A couple of things to point out here: since codestring is only the
body of a function, we need some other place to declare include
files and declarations. Include files are listed in headers,
additional code with declarations can be supplied using
support_code. To use OpenMP, we need the compiler argument
-fopenmp, and the linker needs to link the gomp library. The
type_converters argument tells Weave to copy and use conversion
routines into the final program which convert NumPy arrays in Blitz
arrays, which have nice accessor operators.

Second Order Parallelization


We can go even one step further and parallelize the resulting code
over multiple processors or even computers. In Python, a comparably
new and exciting way to achieve this is Parallel IPython.

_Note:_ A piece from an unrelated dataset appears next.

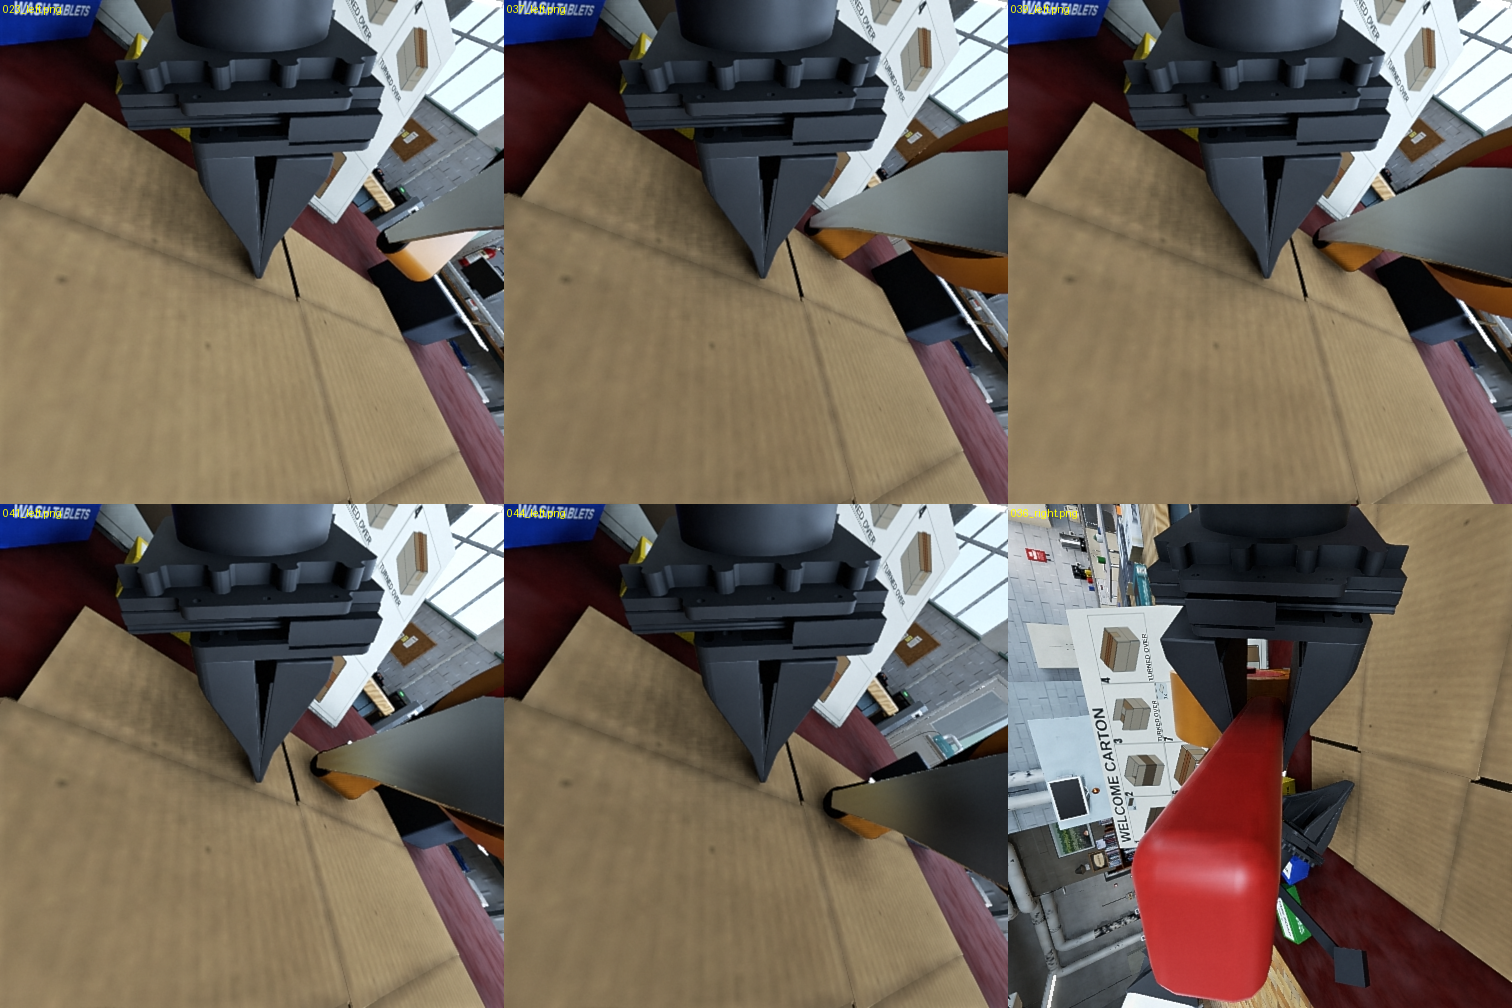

I'll leave
the details on this to a later posting, instead I'll point to a
problem I found while running Weave code in parallel on multiple machines.


When Weave compiles your code, it writes the generated source code to
~/.python26_compiled. The file name is created from a hash code over
the contained source code. This way, Weave knows when to recompile and
when to reuse an old binary.


Now to the downside:

Multiple Cores
You will get problems if you run multiple
instances at the same time: They try to write the same source code
file at the same time.
Multiple Computers
You will get the same problem if your home
directory is on the same file system (NFS or the like)

My solution to problem number one is to compile once with a single
thread, then reuse using all threads. Problem two can be solved by
symlinking ~/.python26_compiled to /tmp.